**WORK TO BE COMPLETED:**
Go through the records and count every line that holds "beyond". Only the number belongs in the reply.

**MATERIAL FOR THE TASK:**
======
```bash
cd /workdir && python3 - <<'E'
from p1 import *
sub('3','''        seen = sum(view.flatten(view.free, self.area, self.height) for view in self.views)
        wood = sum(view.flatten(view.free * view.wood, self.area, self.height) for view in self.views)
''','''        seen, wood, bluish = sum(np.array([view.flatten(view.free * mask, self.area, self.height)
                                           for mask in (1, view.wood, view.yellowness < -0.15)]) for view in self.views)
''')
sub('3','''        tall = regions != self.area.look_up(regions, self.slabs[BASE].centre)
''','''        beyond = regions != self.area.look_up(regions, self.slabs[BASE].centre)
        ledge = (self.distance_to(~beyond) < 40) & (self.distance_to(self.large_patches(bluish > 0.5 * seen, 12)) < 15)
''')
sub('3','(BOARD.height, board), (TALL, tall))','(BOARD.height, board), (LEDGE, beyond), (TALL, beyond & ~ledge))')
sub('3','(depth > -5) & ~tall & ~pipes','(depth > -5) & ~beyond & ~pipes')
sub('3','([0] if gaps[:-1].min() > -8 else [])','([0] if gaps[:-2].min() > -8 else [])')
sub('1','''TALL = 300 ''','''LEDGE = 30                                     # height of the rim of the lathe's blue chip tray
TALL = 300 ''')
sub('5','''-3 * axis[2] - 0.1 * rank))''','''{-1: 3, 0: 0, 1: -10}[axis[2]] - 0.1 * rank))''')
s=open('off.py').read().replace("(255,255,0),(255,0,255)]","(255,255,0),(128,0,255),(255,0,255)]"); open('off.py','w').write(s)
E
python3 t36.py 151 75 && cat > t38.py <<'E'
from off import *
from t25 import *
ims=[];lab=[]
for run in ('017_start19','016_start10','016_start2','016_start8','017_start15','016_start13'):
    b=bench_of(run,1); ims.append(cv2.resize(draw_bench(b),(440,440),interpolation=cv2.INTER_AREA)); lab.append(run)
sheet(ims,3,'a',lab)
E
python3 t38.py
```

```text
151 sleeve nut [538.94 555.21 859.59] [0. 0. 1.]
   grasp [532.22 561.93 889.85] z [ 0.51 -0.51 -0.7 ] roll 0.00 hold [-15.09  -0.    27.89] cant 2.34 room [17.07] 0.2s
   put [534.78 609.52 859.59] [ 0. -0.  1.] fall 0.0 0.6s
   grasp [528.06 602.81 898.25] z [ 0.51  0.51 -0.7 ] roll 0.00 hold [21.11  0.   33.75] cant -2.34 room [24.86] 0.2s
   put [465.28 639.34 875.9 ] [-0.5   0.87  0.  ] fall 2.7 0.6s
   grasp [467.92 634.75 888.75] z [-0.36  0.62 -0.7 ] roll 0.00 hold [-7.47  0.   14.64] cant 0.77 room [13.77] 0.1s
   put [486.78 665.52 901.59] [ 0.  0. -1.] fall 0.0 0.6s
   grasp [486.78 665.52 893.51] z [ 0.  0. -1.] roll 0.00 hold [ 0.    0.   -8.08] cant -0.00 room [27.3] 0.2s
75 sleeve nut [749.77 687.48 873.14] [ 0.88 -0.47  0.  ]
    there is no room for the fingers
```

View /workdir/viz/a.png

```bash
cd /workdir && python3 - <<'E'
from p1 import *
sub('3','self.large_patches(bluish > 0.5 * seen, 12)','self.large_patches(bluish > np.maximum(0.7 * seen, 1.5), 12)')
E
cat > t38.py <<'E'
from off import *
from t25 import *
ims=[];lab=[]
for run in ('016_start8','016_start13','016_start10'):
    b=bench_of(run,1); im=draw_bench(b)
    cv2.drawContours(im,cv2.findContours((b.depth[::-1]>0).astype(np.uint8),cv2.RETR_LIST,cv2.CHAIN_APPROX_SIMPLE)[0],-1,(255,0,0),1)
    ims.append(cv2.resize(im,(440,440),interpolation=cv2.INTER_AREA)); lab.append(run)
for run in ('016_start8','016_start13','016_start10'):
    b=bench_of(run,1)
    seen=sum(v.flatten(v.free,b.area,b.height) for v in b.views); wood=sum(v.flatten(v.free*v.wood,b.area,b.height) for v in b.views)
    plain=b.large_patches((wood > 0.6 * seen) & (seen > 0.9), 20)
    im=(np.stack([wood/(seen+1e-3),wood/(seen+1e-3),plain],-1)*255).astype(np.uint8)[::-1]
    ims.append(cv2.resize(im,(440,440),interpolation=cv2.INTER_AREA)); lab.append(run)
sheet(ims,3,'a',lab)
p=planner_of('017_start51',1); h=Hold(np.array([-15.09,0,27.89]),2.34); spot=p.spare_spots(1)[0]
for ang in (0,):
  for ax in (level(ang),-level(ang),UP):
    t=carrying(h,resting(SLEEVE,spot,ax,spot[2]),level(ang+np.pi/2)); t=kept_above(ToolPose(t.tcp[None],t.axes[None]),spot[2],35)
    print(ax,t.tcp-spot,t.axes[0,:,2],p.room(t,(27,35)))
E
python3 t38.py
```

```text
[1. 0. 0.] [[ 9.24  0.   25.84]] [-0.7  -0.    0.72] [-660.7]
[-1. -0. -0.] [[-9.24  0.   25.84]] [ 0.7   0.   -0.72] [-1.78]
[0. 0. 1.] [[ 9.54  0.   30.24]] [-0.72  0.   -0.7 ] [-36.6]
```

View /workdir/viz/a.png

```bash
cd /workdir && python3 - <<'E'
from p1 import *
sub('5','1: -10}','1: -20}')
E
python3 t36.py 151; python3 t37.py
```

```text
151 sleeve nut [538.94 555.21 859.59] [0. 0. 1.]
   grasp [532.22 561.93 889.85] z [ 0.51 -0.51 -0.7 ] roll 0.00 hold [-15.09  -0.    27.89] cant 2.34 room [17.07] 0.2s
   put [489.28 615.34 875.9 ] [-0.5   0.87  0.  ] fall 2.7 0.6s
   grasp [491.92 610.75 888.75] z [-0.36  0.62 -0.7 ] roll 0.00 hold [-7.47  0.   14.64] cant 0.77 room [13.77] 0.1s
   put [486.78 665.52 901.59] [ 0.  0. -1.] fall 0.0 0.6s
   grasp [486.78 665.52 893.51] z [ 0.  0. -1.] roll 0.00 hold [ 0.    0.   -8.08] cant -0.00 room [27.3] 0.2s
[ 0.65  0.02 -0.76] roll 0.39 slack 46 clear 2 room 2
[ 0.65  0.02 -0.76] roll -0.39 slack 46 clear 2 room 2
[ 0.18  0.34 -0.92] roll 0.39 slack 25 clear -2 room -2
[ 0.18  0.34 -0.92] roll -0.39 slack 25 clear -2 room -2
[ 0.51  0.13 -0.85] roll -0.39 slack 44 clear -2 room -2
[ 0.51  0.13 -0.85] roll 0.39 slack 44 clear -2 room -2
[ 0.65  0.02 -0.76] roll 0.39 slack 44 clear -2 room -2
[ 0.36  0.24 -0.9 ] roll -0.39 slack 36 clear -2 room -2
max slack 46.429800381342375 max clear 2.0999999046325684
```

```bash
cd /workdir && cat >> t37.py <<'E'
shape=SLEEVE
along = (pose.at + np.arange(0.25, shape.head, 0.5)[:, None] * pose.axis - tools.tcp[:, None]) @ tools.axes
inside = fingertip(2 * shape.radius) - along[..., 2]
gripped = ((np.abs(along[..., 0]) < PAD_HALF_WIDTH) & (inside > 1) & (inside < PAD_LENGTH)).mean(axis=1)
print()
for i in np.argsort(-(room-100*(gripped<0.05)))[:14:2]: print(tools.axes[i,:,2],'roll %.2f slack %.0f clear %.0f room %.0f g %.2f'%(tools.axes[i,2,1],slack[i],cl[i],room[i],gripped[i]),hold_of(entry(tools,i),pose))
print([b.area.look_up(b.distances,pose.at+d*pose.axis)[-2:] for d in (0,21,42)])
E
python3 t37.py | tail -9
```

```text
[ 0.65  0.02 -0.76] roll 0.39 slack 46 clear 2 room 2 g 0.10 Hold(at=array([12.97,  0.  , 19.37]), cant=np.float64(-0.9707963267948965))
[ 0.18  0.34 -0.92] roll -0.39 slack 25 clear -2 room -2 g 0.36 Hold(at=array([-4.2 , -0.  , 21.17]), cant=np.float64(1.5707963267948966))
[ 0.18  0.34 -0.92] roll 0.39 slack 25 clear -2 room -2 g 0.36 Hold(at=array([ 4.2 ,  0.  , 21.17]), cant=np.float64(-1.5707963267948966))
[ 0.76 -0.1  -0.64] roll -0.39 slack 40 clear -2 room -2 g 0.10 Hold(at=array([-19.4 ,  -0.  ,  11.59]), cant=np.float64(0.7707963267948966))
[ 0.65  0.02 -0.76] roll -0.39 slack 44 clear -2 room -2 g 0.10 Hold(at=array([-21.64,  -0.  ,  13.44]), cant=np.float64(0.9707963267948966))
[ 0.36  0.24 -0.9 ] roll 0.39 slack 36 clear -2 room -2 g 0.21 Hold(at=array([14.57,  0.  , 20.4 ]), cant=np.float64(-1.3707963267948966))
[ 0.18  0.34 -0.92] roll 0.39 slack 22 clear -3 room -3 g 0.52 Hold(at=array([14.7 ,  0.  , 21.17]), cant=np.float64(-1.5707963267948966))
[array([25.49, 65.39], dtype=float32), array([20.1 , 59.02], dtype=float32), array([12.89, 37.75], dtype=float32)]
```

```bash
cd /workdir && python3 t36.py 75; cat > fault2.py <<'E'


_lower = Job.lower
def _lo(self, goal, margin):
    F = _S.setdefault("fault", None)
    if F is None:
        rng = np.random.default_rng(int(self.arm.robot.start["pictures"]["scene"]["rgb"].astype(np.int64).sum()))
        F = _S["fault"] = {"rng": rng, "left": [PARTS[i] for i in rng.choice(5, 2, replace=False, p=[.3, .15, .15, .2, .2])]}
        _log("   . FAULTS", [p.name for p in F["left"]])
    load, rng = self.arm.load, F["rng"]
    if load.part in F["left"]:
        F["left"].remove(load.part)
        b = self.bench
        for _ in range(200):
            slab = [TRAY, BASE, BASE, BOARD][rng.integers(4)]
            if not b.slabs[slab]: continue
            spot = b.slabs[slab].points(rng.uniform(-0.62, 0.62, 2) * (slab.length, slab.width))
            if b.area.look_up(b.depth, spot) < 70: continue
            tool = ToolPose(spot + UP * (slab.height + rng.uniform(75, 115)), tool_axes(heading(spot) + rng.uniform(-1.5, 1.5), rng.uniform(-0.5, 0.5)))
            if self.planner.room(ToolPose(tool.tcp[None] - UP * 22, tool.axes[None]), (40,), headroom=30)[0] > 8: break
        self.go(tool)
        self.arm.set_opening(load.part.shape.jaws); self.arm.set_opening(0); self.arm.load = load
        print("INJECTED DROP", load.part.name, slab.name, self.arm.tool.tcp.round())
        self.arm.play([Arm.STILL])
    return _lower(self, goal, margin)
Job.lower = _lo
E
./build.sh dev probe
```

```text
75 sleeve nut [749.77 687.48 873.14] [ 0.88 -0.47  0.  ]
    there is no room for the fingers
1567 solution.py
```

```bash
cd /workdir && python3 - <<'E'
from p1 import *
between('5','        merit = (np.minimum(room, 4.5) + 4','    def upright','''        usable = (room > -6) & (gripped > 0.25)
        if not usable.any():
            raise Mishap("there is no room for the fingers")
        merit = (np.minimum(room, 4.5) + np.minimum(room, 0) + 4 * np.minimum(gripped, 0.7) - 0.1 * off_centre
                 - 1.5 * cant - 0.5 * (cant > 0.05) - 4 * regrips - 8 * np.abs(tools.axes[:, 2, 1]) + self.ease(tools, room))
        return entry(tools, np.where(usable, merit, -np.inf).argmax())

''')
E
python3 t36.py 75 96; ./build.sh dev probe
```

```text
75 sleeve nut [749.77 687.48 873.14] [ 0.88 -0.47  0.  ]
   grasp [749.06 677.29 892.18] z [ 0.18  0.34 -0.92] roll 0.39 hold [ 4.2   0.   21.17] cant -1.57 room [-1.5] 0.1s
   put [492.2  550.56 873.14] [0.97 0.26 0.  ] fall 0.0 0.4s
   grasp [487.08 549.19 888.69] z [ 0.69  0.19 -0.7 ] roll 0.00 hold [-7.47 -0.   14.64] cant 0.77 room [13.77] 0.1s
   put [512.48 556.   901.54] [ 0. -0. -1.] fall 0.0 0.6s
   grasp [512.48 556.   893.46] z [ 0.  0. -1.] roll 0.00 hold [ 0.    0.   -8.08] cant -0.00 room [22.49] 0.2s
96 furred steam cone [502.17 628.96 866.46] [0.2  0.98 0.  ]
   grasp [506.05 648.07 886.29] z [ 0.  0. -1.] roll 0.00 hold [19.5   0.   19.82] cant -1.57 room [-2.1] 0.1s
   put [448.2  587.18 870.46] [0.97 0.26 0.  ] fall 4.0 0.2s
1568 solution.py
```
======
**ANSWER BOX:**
4